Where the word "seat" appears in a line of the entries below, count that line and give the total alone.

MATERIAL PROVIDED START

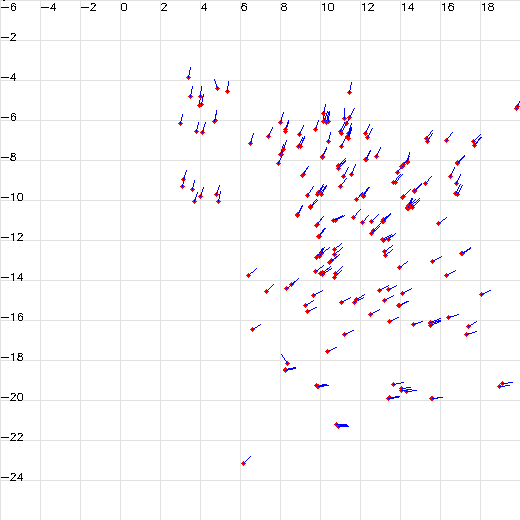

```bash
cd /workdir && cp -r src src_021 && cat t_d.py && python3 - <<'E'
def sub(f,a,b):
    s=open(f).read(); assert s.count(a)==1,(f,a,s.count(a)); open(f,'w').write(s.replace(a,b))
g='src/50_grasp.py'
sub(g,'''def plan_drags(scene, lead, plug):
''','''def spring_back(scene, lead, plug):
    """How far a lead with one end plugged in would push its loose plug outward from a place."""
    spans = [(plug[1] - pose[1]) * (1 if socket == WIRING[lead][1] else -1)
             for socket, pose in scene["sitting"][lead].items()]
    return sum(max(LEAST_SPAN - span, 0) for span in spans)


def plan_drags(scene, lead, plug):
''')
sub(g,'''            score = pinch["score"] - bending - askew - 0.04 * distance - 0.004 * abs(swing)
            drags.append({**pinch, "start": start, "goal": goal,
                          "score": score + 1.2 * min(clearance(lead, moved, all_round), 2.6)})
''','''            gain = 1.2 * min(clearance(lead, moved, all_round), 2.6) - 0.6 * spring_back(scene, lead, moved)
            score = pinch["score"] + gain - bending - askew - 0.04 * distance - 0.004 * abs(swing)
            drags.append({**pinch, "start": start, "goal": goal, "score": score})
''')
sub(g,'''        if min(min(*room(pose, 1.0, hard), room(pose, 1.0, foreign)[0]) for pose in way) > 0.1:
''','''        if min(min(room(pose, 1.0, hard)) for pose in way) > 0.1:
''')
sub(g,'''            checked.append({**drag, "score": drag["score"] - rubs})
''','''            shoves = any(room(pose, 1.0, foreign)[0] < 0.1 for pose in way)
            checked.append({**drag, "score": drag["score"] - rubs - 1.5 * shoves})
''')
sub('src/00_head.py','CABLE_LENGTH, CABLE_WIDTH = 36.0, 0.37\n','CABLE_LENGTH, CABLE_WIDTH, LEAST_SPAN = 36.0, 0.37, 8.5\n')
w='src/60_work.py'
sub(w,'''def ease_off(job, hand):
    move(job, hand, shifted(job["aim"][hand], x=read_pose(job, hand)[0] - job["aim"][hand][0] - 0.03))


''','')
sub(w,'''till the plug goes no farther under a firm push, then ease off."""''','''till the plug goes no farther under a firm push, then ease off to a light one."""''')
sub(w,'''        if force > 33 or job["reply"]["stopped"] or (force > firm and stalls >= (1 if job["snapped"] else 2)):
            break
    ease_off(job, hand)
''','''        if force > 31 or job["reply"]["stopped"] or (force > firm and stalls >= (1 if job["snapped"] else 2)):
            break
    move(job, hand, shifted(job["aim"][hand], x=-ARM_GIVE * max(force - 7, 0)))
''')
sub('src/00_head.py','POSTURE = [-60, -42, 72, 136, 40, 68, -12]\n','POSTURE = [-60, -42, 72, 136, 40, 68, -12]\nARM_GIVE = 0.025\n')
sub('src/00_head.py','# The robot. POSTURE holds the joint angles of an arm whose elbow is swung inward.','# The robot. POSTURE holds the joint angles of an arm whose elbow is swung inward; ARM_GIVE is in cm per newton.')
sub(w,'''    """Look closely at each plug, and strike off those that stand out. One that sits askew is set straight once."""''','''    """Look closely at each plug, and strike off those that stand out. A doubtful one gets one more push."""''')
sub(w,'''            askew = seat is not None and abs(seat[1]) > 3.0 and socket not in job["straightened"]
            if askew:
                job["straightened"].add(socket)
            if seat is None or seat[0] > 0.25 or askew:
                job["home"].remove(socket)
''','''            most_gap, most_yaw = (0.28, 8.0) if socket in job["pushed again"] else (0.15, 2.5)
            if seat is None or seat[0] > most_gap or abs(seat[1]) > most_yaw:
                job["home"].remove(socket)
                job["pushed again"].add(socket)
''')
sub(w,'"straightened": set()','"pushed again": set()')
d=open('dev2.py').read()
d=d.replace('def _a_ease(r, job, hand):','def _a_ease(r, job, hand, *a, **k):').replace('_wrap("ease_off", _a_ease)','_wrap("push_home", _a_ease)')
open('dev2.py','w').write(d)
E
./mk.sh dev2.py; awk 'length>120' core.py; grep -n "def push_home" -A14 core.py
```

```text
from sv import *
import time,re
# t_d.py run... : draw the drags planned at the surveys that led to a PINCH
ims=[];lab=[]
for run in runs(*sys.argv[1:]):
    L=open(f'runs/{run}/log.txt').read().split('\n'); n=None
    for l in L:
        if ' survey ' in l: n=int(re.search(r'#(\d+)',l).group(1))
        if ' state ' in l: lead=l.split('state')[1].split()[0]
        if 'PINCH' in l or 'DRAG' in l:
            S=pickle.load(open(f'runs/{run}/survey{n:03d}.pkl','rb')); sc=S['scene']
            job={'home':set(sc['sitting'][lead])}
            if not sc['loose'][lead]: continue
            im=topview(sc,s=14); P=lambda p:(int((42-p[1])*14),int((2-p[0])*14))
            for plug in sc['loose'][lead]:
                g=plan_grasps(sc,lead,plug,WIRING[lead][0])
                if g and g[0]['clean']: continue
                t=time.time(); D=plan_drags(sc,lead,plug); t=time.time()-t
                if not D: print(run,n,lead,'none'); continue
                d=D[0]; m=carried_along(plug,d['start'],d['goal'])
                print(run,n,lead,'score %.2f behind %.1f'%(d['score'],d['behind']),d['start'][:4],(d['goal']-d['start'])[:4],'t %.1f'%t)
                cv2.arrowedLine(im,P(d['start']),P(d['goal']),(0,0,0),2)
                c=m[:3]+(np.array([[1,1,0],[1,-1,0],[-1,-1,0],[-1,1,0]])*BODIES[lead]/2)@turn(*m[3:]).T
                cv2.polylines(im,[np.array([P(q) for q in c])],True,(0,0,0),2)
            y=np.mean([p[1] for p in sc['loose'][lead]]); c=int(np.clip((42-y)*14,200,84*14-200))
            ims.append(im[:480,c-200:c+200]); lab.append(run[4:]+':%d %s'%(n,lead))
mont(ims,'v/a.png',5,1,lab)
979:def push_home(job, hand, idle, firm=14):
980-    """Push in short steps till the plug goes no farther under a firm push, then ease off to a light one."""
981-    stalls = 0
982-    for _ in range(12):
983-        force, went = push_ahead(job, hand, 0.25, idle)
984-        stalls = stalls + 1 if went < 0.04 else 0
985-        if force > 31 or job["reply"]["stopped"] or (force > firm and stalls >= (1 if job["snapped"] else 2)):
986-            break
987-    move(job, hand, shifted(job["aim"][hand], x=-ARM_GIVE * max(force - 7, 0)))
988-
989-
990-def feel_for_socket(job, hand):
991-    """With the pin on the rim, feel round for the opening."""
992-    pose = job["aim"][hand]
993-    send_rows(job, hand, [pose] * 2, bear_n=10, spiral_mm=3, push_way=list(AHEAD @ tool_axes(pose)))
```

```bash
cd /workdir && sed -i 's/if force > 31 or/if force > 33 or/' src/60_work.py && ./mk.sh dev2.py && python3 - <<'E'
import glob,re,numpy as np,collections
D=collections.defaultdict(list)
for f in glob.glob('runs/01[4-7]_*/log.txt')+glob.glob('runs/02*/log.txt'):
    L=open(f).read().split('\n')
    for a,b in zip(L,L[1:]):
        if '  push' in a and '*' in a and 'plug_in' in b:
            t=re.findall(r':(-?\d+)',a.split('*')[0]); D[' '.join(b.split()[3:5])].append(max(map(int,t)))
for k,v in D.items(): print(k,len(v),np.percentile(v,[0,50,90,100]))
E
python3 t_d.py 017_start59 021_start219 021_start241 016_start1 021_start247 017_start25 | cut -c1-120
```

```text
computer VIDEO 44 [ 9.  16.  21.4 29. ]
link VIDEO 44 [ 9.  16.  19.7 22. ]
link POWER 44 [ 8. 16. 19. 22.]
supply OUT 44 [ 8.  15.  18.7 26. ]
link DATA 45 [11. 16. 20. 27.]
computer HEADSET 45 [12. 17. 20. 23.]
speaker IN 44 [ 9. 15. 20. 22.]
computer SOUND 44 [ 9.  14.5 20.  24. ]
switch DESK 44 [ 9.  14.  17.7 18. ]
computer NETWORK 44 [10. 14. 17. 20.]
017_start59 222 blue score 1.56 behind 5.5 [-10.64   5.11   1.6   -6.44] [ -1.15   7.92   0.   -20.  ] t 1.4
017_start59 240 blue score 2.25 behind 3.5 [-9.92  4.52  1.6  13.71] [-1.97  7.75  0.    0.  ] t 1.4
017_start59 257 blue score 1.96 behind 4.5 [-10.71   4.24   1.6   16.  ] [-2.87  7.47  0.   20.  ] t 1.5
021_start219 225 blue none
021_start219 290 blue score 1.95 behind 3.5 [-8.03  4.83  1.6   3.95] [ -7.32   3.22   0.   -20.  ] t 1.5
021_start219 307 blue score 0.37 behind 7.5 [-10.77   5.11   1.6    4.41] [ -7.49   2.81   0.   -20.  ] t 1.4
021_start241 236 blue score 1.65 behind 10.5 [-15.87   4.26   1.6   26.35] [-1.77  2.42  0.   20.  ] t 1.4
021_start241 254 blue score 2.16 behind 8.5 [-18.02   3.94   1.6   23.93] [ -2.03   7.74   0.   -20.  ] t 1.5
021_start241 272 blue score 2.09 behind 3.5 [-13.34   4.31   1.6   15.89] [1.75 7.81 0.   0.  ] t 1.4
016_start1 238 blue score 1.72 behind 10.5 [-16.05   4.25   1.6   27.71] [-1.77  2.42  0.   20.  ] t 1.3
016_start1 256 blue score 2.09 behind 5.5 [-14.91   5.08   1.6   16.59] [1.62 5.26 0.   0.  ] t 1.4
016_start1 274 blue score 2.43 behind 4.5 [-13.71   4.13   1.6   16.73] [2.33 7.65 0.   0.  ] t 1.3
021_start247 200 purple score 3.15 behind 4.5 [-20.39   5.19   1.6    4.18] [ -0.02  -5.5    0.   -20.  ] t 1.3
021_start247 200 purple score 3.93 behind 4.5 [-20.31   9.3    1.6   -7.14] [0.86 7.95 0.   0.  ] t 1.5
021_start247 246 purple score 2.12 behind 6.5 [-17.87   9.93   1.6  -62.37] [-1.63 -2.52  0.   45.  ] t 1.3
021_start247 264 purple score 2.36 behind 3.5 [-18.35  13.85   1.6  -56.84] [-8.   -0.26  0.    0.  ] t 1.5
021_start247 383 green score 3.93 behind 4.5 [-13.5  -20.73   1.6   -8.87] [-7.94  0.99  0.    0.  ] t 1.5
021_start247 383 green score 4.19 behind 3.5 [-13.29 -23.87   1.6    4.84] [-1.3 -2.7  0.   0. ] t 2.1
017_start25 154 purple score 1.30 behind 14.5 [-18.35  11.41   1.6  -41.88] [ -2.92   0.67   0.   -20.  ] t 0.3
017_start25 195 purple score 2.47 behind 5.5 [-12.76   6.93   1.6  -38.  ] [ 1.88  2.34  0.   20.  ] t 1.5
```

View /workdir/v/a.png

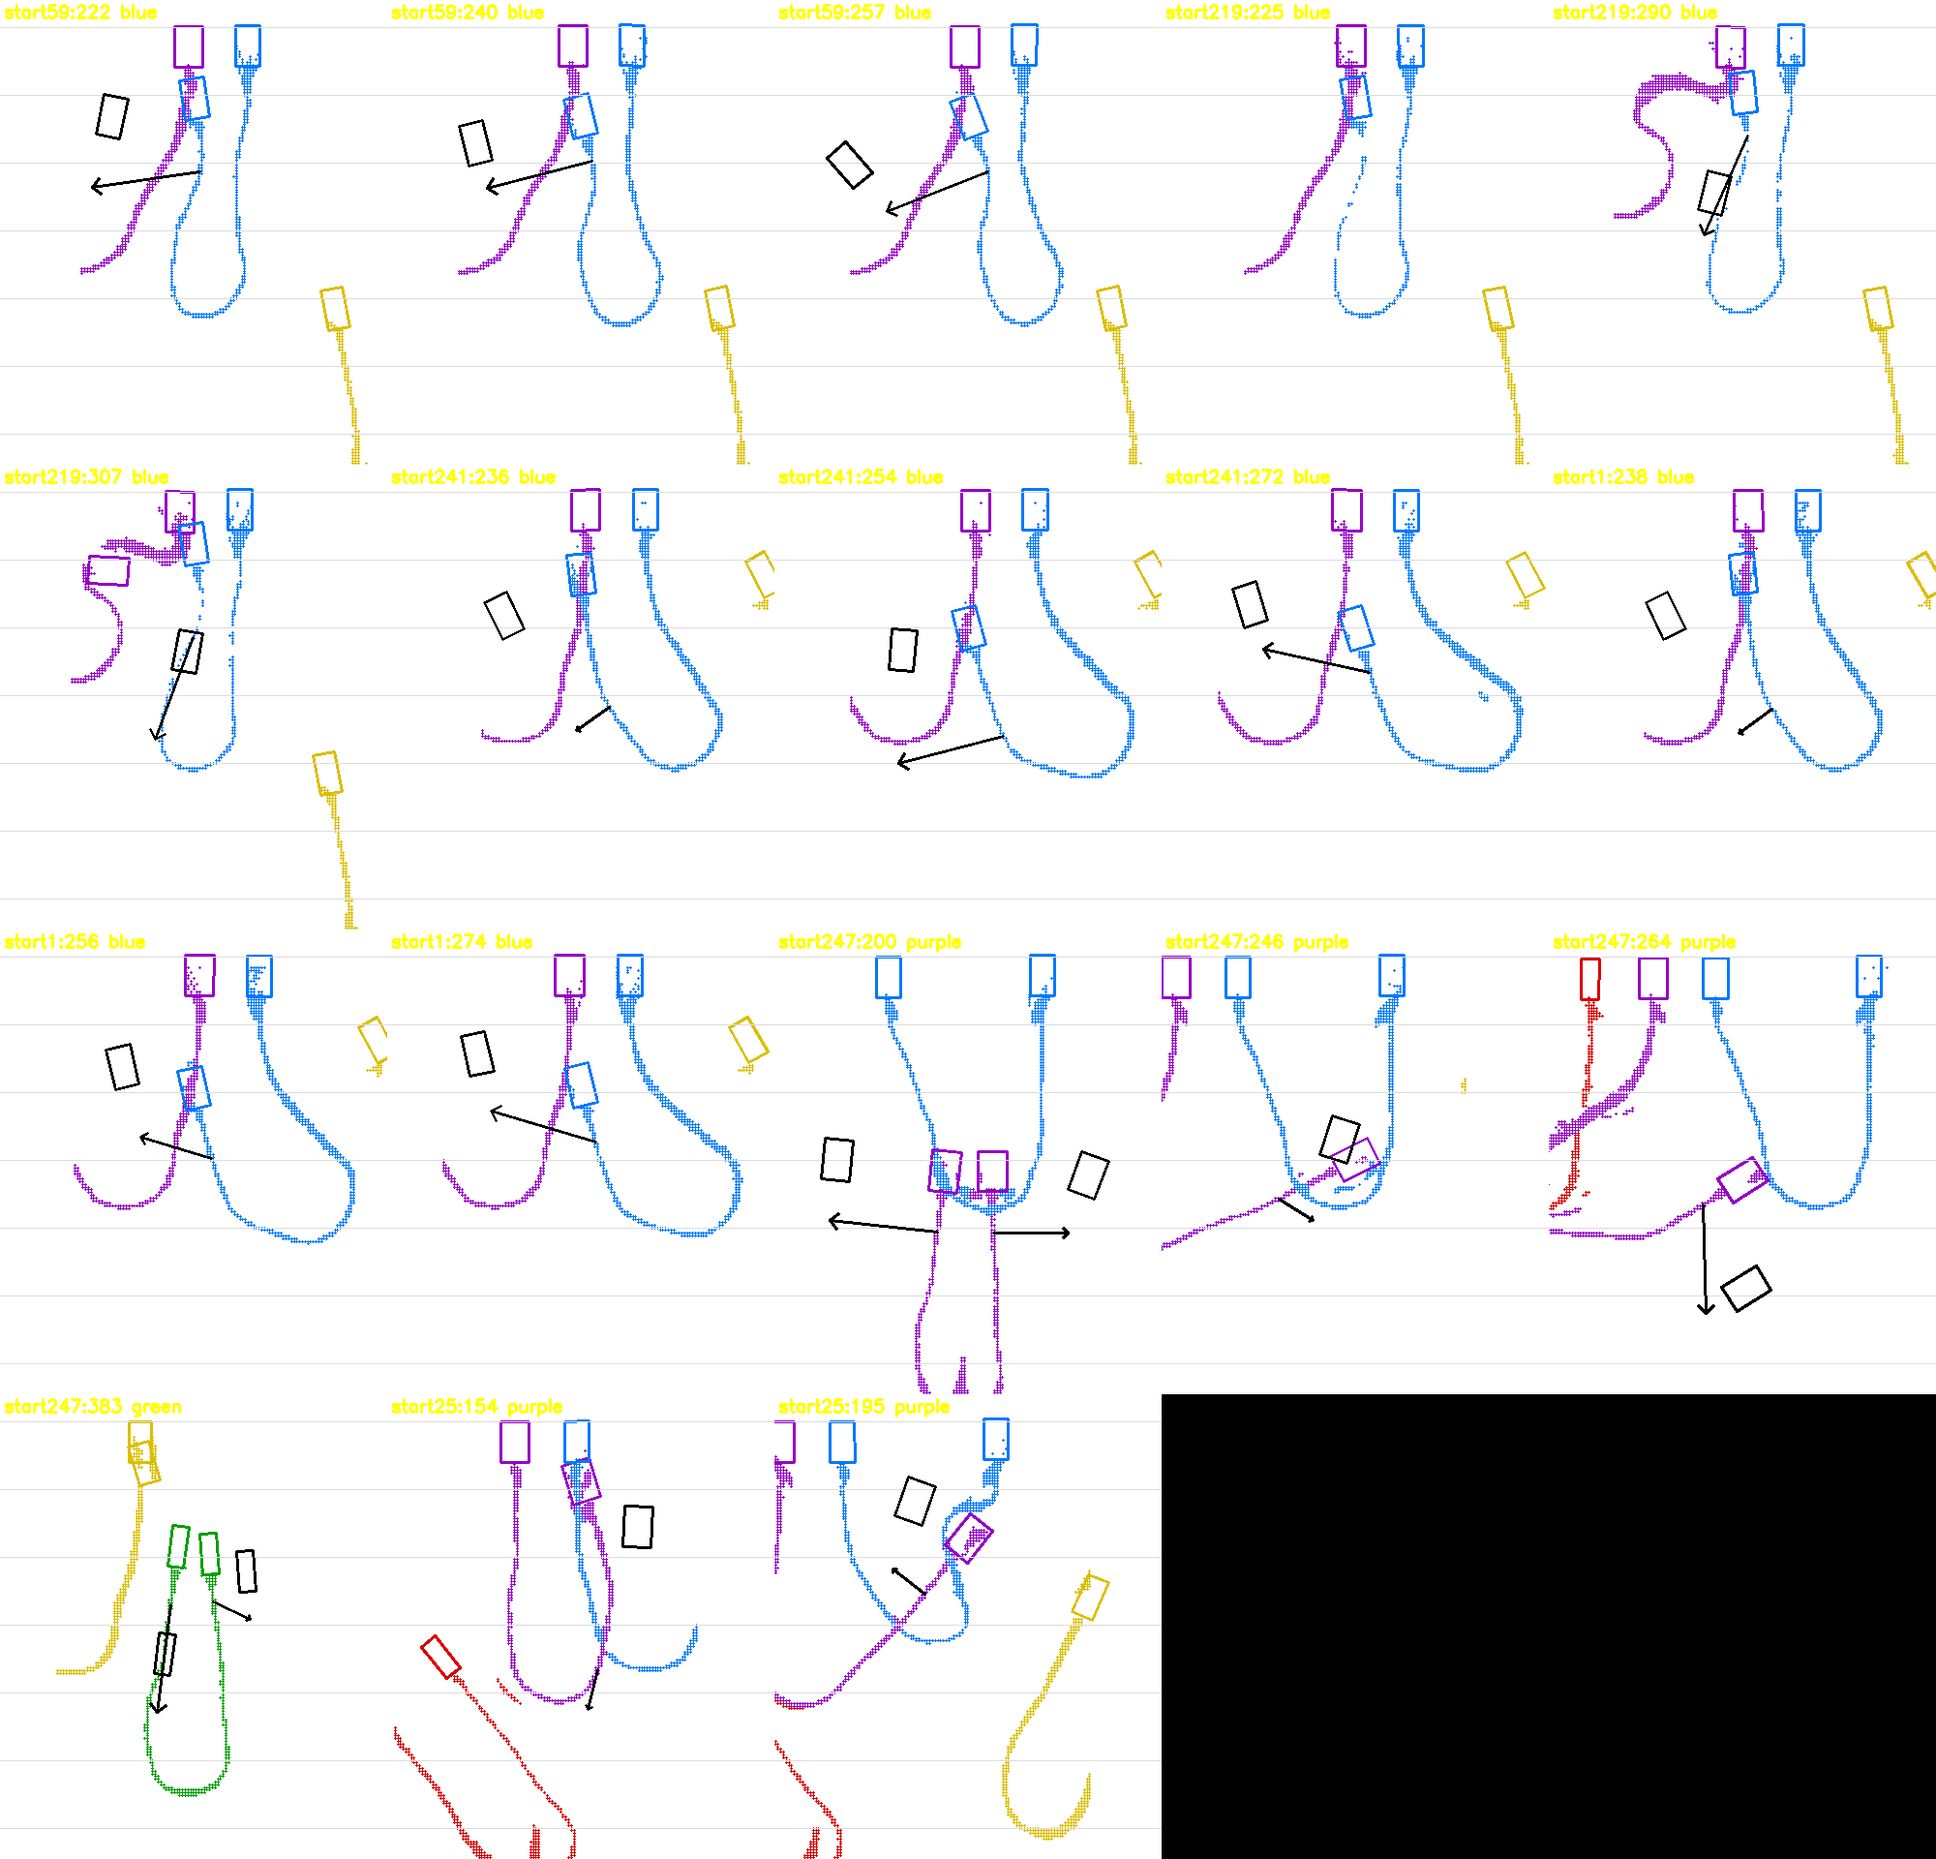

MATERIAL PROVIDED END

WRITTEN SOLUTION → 3